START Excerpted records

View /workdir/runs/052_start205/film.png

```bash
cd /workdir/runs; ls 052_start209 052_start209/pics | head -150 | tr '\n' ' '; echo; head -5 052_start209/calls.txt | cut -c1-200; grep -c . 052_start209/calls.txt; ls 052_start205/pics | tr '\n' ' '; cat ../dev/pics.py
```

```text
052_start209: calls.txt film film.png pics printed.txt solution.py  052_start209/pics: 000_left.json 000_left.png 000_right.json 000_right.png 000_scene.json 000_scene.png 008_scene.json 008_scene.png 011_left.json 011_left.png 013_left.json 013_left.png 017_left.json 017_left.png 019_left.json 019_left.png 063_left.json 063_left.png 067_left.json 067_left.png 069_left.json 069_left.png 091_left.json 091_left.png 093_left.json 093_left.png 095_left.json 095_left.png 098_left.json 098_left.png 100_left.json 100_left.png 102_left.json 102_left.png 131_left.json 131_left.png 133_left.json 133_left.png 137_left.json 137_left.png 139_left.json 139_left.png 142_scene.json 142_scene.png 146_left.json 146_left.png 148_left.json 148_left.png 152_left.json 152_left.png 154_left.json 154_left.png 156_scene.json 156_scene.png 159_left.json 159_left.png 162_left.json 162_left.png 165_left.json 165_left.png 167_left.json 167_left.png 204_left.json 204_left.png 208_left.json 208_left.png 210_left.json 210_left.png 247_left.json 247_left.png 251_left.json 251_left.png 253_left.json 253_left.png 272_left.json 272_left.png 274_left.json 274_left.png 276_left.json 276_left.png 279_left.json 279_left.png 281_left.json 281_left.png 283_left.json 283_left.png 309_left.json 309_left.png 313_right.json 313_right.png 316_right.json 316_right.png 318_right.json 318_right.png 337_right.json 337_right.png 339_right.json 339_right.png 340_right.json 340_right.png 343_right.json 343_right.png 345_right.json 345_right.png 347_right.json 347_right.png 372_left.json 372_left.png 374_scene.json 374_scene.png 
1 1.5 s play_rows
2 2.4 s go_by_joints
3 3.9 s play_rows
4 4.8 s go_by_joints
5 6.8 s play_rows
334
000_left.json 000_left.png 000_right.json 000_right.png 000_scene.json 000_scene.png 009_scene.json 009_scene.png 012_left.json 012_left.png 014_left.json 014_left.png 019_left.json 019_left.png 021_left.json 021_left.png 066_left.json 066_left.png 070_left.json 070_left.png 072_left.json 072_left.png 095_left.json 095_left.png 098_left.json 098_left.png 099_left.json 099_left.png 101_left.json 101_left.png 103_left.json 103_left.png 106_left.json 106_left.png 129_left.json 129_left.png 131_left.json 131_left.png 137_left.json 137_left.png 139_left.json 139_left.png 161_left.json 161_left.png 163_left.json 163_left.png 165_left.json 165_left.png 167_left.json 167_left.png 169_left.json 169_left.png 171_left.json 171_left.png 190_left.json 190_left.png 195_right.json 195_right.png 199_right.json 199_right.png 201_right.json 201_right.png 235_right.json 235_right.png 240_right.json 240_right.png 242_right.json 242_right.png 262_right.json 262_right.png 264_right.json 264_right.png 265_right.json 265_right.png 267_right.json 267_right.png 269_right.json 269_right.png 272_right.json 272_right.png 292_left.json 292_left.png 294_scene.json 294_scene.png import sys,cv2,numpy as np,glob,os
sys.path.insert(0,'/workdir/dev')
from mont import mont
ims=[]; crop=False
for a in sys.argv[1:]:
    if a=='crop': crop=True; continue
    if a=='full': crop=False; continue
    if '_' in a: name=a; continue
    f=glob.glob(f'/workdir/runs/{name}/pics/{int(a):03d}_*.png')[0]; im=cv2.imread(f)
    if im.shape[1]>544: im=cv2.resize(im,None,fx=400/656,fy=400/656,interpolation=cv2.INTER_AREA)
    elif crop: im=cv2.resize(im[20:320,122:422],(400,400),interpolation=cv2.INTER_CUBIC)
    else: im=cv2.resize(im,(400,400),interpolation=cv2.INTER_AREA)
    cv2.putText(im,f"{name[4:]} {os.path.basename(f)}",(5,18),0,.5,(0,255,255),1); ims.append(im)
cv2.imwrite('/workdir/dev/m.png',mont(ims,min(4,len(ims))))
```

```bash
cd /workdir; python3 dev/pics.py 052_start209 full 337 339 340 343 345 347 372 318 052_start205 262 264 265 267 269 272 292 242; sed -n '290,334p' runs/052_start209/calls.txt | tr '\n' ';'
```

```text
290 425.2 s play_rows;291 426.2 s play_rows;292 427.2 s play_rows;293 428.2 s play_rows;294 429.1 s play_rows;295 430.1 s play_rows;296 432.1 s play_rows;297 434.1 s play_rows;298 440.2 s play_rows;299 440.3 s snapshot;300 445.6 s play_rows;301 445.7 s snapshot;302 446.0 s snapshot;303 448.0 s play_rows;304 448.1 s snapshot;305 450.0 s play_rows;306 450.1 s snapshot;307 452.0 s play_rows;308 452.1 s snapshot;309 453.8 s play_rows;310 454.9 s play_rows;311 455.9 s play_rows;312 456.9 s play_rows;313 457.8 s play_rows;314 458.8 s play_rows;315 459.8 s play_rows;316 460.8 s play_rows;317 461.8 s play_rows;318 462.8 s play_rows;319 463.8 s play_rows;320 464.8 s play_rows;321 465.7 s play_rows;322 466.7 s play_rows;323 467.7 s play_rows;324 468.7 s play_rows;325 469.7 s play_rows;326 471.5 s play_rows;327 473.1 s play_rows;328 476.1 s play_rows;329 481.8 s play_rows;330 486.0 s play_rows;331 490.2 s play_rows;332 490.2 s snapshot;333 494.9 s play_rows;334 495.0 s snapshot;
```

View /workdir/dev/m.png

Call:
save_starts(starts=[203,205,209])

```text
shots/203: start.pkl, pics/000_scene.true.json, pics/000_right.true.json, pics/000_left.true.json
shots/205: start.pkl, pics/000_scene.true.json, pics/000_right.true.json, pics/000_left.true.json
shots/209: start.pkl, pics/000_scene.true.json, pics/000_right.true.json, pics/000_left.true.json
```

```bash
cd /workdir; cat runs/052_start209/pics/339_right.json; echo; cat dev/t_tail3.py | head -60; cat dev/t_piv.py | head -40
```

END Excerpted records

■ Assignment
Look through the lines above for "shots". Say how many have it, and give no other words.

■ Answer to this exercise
3